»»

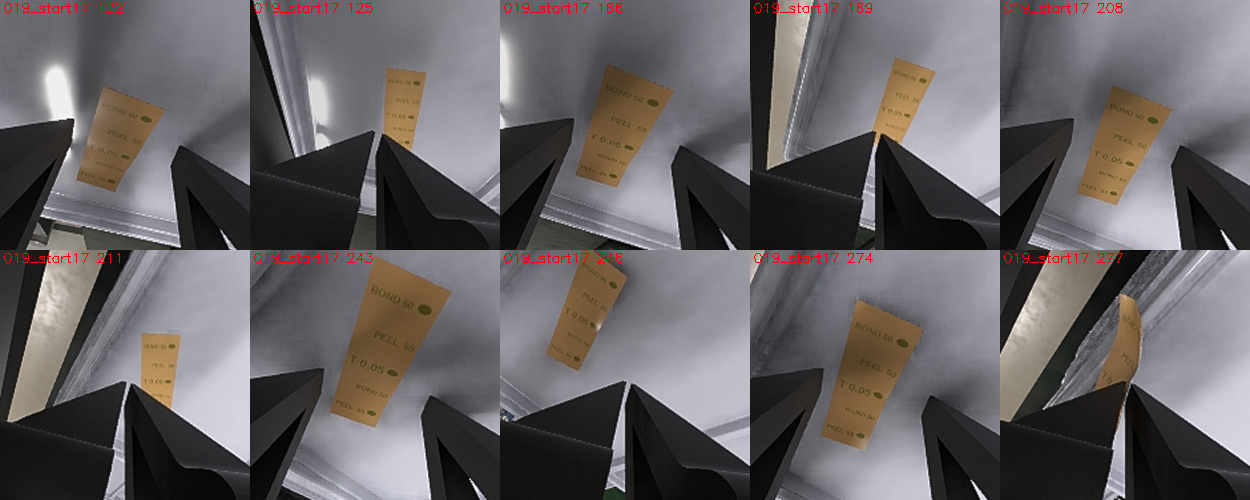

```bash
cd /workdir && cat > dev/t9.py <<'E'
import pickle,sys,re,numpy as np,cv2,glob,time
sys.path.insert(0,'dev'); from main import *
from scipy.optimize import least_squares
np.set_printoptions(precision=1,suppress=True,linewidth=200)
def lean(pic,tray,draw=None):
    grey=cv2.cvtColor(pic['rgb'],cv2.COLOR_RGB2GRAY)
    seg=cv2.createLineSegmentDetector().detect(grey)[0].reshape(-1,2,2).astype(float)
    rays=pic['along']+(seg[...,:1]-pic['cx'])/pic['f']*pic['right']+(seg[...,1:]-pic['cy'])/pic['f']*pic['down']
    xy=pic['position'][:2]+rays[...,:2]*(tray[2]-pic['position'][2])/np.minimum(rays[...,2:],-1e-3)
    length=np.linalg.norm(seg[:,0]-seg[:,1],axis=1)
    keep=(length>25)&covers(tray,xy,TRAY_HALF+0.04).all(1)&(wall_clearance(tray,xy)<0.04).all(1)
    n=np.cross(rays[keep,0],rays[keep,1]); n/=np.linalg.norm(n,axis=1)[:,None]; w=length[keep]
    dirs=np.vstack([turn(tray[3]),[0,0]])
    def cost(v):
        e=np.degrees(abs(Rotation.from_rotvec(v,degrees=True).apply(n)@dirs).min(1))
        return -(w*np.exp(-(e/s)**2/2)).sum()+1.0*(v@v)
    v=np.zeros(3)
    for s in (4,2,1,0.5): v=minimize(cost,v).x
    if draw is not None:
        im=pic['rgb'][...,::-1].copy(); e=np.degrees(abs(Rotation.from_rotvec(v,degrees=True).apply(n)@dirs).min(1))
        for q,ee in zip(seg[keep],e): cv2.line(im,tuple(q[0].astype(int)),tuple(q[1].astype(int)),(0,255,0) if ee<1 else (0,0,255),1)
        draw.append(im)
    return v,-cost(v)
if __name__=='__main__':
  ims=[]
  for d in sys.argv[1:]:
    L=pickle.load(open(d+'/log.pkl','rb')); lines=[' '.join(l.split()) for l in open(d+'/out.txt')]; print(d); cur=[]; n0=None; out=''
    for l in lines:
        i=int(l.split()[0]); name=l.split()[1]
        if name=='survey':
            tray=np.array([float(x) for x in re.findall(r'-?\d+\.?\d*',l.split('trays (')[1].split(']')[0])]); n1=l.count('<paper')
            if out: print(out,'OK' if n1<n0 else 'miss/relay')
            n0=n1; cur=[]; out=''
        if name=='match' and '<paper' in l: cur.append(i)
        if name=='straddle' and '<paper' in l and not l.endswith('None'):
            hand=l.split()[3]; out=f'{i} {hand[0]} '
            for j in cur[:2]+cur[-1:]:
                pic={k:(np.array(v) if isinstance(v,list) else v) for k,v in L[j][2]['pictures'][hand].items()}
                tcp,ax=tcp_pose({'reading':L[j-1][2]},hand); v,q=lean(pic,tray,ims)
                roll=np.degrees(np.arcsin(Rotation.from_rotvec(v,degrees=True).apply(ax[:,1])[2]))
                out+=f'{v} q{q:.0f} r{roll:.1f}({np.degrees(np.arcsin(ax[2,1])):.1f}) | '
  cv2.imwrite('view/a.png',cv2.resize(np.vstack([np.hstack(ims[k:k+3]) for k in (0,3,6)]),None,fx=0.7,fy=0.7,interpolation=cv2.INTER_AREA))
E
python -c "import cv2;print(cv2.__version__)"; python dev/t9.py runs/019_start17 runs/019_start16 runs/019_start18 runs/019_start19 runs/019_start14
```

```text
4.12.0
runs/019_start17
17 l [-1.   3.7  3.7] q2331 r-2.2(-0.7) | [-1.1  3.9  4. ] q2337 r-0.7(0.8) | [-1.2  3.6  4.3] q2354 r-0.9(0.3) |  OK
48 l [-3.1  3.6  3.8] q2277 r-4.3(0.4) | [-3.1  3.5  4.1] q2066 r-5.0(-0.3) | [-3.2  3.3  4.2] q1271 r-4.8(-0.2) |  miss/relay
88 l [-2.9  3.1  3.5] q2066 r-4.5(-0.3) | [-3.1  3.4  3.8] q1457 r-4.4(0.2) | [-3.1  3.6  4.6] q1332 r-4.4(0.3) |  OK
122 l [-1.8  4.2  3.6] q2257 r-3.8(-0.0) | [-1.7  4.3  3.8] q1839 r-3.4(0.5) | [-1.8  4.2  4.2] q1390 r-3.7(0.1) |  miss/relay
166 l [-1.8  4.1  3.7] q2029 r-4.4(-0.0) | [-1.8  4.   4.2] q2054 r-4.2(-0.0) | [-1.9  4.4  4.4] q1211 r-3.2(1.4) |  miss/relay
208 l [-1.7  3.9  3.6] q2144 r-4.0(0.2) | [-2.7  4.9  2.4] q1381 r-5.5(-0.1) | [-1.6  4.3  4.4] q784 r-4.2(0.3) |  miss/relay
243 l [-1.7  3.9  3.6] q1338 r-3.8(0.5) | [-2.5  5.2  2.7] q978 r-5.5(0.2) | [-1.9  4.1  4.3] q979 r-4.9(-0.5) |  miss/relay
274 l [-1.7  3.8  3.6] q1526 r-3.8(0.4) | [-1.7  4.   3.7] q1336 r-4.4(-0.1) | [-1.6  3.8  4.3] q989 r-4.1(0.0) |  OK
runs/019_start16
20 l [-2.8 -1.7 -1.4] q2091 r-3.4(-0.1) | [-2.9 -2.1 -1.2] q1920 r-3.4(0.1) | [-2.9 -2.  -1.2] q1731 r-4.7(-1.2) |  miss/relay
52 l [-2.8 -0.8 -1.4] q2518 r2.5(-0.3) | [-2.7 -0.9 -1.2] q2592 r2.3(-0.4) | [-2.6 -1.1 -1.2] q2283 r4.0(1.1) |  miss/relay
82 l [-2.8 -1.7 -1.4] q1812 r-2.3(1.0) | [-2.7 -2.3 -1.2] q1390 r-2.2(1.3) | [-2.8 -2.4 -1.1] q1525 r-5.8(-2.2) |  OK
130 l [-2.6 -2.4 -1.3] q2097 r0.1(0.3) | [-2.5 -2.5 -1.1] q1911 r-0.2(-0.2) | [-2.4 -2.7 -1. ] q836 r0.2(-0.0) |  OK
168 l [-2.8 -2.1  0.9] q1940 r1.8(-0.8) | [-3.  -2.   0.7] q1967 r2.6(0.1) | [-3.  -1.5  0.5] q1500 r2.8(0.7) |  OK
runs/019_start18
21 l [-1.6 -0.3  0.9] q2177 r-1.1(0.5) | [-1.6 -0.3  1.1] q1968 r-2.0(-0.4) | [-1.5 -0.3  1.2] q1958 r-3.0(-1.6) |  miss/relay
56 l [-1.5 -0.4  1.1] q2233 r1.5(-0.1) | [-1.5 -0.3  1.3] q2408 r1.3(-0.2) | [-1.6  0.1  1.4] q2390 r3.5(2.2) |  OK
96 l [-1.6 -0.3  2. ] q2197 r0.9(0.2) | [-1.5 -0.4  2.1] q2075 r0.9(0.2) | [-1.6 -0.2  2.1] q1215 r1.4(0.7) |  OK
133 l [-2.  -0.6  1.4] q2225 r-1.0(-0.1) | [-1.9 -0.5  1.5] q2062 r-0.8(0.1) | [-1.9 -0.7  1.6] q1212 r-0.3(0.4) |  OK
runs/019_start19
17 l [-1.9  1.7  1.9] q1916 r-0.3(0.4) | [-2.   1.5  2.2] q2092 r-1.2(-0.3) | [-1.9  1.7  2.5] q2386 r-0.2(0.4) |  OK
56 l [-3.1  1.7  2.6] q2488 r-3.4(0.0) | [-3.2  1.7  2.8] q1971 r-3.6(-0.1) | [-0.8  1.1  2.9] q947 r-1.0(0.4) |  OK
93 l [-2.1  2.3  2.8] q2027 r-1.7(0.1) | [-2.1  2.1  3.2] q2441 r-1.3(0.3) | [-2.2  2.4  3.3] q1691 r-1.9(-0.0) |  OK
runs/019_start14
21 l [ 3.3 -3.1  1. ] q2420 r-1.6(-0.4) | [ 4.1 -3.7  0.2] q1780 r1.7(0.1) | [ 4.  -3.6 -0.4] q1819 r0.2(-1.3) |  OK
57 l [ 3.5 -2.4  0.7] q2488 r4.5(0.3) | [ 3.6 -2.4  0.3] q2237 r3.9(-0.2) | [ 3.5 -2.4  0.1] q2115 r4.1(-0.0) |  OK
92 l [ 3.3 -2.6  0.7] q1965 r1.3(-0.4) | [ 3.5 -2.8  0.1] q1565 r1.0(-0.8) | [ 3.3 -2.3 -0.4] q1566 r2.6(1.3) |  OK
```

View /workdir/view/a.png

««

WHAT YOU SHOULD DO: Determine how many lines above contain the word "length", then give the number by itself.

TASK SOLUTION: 3